I believe that Lord Bearsted's opposition to the Bill has been due to a misunderstanding, as he was not aware of the negotiations that had taken place about the provision of barges. He was under the impression that the Bill meant that ships would have to go down the river and outside the three-mile limit to get rid of their oily water. This, he thought, would cause great inconvenience and expense, and would be damaging to trade. I could read the letters which passed later on between the different authorities by which this business was satisfactorily arranged; if your Lordships so desire.

NOBLE LORDS

No.

LORD SOMERLEYTON

This friendly settlement is the necessary complement to the Bill, as every one agrees that the only way of curing the evil is to induce the master of an oil steamer to regard it as part of his regular business to deposit his oil in barges provided for the purpose. Without this agreement the Bill cannot be properly understood. Efforts were made to have this agreement, or the substance of it, put into the Bill, so as to have the whole thing in one document, but the dock companies strongly objected to be put under a statutory obligation to provide barges for a nuisance brought to their waters by a certain class of shipowners owing to a new development in trade. There is a good deal to be said for their argument, and if the barges are, in fact, provided it does not matter much whether the provision is made compulsorily or voluntarily. The oil companies are only interested in this matter in their capacity as shipowners, and if they decline to adhere to the arrangement made by their fellow shipowners I think that they ought at least to have given us the reasons why an arrangement which was good enough for the Chamber of Shipping is not good enough for them.

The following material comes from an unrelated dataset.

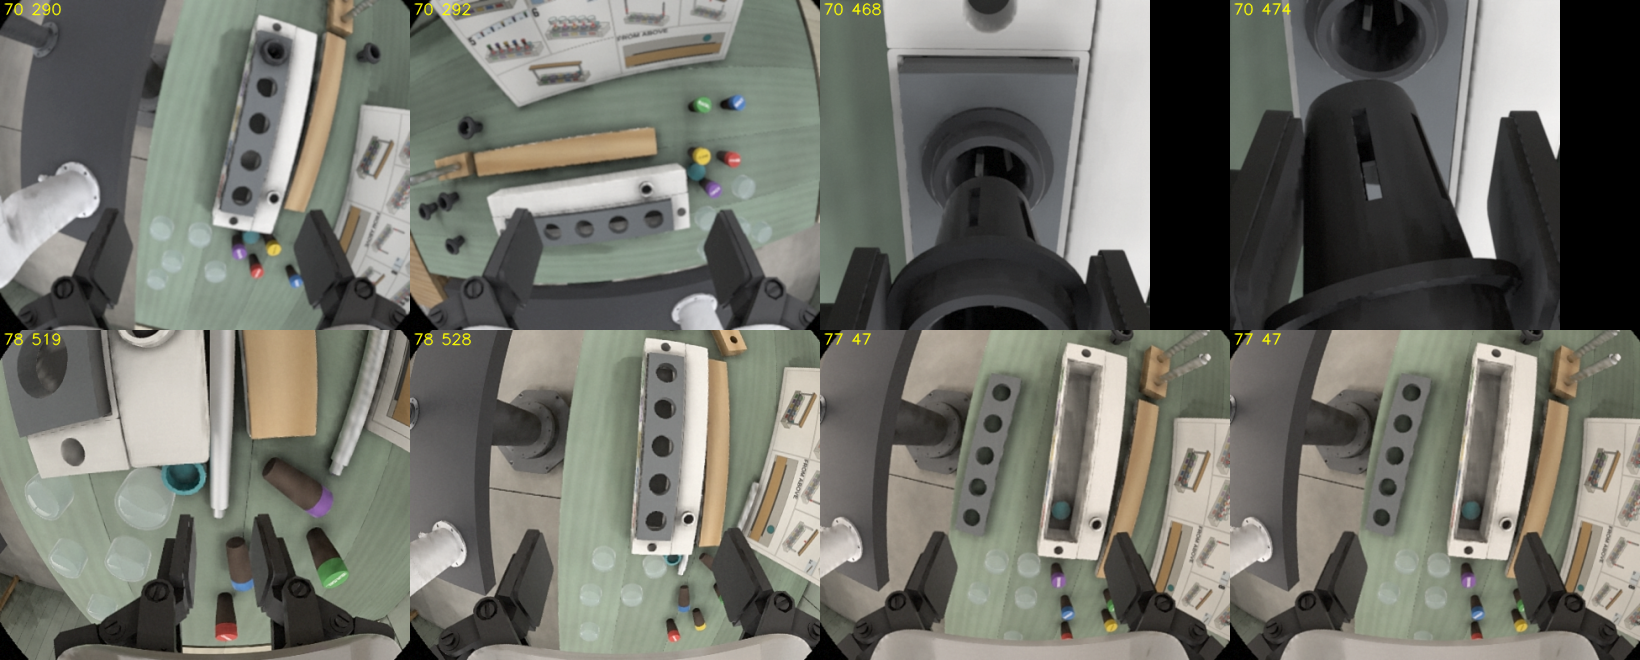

I do not think it is necessary for rue to allude further to the clauses of the Bill or to the Royal Navy, unless any noble Lord wishes to know why the Bill is not to be applicable to the Royal Navy. It is clear that the ships of tie Crown must be in a different position from, and cannot be open to inspection in the same way as, other ships. It is not necessary for me, I think, to go further into that. I would, however, mention that I believe this barge or receptacle question will be very much more easily settled than was thought. There are already in existence several ingenious devices for separating in the barges the oil from the water, one of which will, no doubt, be adopted. If the Bill is thrown out the nuisance will be continued and the workers' holidays throughout the country will be menaced and spoilt the waste continued, and the fishing endangered. If the Bill passes into law I venture to think that the nuisance will be abated and economy encouraged, and that we shall be able to enjoy our own seashores. I trust, therefore, that your Lordships will not accept the Amendment which has been moved.

LORD BEARSTED

My Lords, perhaps you will permit me to say a few words in reply to what has fallen from the noble Lord in charge of the Bill. I am very glad to see that every single measure I have advocated for getting rid of this trouble has been considered and adopted. The noble Lord would have saved the House a great deal of time and those who have watched the progress of this Bill a great deal of anxiety if he had been able to assure us before that proper receptacles would be provided, because then our difficulties would have been met. I am quite satisfied with the assurance he has given and I, therefore, ask the leave of your Lordships to withdraw my Amendment.

Amendment, by leave, withdrawn.

On Question, Bill read 2a, and committed to a Committee of the Whole House.